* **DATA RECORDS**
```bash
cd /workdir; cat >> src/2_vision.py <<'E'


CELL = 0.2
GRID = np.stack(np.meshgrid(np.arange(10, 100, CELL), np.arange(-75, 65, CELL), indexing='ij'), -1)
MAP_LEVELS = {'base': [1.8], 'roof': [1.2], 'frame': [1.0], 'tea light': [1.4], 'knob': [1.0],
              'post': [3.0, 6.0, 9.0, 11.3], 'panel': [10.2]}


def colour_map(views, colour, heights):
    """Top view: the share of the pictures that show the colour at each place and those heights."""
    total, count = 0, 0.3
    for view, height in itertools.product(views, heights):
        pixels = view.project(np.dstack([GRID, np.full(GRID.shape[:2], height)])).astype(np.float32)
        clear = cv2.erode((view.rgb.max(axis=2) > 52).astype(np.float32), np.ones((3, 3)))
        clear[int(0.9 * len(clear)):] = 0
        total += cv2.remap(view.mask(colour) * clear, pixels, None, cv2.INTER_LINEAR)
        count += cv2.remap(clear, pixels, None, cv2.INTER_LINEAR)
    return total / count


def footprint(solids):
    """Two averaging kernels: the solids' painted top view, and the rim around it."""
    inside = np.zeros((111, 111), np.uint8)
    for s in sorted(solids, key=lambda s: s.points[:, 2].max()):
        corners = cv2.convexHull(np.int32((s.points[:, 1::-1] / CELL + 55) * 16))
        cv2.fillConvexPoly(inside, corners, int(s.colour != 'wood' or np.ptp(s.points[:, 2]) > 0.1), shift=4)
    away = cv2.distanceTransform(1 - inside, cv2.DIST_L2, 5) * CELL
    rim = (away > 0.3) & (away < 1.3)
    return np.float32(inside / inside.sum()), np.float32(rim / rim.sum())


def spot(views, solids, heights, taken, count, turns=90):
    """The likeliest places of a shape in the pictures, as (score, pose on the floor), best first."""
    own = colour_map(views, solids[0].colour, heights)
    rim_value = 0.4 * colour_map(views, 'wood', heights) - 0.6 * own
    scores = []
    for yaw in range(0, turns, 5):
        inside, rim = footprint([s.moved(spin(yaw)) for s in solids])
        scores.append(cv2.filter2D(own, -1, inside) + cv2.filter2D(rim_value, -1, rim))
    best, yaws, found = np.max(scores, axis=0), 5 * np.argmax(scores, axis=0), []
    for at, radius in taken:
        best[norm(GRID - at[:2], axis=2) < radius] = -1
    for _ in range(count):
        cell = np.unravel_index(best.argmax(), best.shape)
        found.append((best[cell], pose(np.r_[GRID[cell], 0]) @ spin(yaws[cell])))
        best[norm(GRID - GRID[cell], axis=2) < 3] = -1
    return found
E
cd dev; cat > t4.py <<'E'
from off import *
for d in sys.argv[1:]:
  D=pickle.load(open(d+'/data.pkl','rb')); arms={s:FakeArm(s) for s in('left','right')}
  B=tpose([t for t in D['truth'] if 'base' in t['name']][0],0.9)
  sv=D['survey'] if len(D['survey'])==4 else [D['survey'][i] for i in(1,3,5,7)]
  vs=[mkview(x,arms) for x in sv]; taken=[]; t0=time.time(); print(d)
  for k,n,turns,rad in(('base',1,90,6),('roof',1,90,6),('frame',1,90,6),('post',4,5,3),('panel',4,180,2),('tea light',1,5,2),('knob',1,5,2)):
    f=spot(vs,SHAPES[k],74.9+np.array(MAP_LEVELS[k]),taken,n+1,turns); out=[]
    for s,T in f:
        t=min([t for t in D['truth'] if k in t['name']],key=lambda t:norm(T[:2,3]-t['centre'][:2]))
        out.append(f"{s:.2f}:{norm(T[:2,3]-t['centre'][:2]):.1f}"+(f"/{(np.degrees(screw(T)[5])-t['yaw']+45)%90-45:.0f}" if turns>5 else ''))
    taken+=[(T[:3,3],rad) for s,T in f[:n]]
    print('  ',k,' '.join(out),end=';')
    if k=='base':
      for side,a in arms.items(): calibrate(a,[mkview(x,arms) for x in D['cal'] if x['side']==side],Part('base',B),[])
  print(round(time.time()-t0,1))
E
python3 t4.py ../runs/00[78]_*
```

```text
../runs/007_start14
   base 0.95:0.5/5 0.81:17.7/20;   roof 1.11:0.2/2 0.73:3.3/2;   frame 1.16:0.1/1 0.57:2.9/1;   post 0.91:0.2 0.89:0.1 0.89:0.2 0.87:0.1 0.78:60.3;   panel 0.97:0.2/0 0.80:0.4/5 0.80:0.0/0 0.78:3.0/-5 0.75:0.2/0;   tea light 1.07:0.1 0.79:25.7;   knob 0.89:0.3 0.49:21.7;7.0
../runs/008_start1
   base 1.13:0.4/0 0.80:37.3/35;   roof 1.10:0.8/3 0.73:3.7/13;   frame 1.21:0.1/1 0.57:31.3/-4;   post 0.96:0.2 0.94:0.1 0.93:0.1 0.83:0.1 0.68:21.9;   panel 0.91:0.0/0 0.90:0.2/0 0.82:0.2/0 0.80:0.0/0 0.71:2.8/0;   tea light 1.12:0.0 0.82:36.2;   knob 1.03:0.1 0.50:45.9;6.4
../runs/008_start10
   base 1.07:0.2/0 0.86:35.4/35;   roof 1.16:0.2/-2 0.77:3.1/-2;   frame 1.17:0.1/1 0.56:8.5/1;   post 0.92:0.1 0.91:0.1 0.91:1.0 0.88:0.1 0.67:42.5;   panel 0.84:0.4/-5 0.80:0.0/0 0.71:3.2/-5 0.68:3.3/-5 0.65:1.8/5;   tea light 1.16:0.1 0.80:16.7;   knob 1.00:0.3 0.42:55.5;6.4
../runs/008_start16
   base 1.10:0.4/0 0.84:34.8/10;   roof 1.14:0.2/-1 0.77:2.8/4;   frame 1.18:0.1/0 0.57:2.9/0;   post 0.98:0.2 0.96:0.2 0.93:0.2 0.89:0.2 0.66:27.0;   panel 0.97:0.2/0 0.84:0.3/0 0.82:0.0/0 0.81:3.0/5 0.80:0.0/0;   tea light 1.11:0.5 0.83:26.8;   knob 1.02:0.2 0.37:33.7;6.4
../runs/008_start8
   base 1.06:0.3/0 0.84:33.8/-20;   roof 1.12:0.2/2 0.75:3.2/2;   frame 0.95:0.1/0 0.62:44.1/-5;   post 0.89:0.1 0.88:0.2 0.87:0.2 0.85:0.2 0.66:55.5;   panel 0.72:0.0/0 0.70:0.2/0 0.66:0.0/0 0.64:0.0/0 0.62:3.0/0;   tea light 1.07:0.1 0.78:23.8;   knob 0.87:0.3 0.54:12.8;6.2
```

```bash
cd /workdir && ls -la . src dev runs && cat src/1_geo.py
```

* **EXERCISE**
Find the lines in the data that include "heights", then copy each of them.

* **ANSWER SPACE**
def colour_map(views, colour, heights):
    """Top view: the share of the pictures that show the colour at each place and those heights."""
    for view, height in itertools.product(views, heights):
def spot(views, solids, heights, taken, count, turns=90):
    own = colour_map(views, solids[0].colour, heights)
    rim_value = 0.4 * colour_map(views, 'wood', heights) - 0.6 * own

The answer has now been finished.